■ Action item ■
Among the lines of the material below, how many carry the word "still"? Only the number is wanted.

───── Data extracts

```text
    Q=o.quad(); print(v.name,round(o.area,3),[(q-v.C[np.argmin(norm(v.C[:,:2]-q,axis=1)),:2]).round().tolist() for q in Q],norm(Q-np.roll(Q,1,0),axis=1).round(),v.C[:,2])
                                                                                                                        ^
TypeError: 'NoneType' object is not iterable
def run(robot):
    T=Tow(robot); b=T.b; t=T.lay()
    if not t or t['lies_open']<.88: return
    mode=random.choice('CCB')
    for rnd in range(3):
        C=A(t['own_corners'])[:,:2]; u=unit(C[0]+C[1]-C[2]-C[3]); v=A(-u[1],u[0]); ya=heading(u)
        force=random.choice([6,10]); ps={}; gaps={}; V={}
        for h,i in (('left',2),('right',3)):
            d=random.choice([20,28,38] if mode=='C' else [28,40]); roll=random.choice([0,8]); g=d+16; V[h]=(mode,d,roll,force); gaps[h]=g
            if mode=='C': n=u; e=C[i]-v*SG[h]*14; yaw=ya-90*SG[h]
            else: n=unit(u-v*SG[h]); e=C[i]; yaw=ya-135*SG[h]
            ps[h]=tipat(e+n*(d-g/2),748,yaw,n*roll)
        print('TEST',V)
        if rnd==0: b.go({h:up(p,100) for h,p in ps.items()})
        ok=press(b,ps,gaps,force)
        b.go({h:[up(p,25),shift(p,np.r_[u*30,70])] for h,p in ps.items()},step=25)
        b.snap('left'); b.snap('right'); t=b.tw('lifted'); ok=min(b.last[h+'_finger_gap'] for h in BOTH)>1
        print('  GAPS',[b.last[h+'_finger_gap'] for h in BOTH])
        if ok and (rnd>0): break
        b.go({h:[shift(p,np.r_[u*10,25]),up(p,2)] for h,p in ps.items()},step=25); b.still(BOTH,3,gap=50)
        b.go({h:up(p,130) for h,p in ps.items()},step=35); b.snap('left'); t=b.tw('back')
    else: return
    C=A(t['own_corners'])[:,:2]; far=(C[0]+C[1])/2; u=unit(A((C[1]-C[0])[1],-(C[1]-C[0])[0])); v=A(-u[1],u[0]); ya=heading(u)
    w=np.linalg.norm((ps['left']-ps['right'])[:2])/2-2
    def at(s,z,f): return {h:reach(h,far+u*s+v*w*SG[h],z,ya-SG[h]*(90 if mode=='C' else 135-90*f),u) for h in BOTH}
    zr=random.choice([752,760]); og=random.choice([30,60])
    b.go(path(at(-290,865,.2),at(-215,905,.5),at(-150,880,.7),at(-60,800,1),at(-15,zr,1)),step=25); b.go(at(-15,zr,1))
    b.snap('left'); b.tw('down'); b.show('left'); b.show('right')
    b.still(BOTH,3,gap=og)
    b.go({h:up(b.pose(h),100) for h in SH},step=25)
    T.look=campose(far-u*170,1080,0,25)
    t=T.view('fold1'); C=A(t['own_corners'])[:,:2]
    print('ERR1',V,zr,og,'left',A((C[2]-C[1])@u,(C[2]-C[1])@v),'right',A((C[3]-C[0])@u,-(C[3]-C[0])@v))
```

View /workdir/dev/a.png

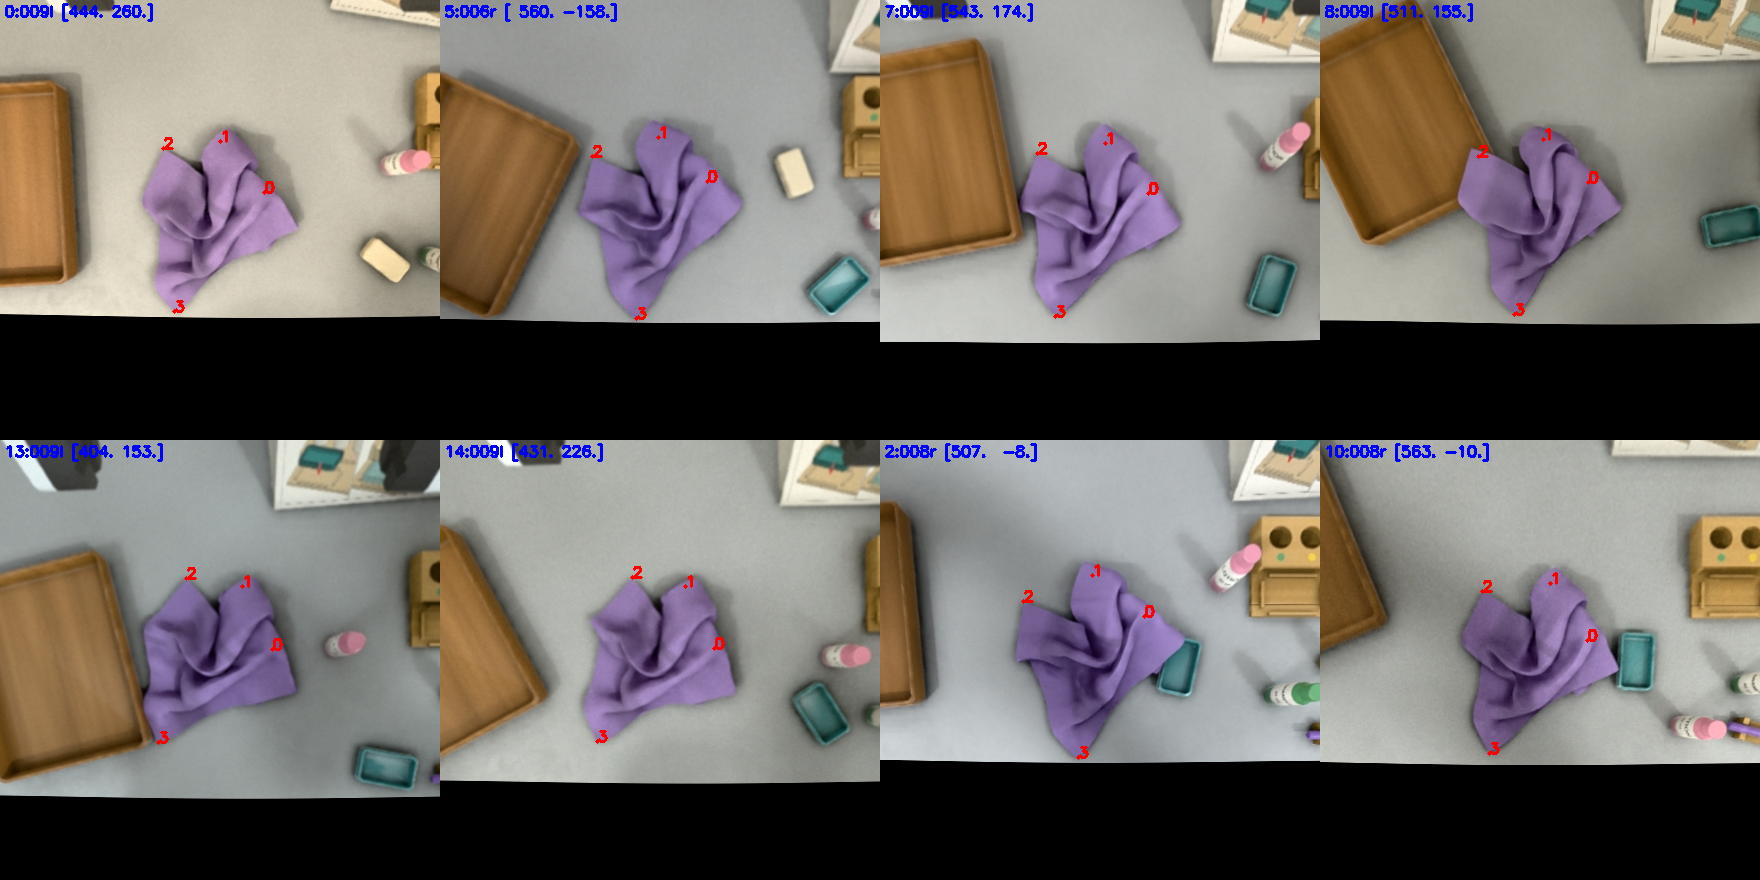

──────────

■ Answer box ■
2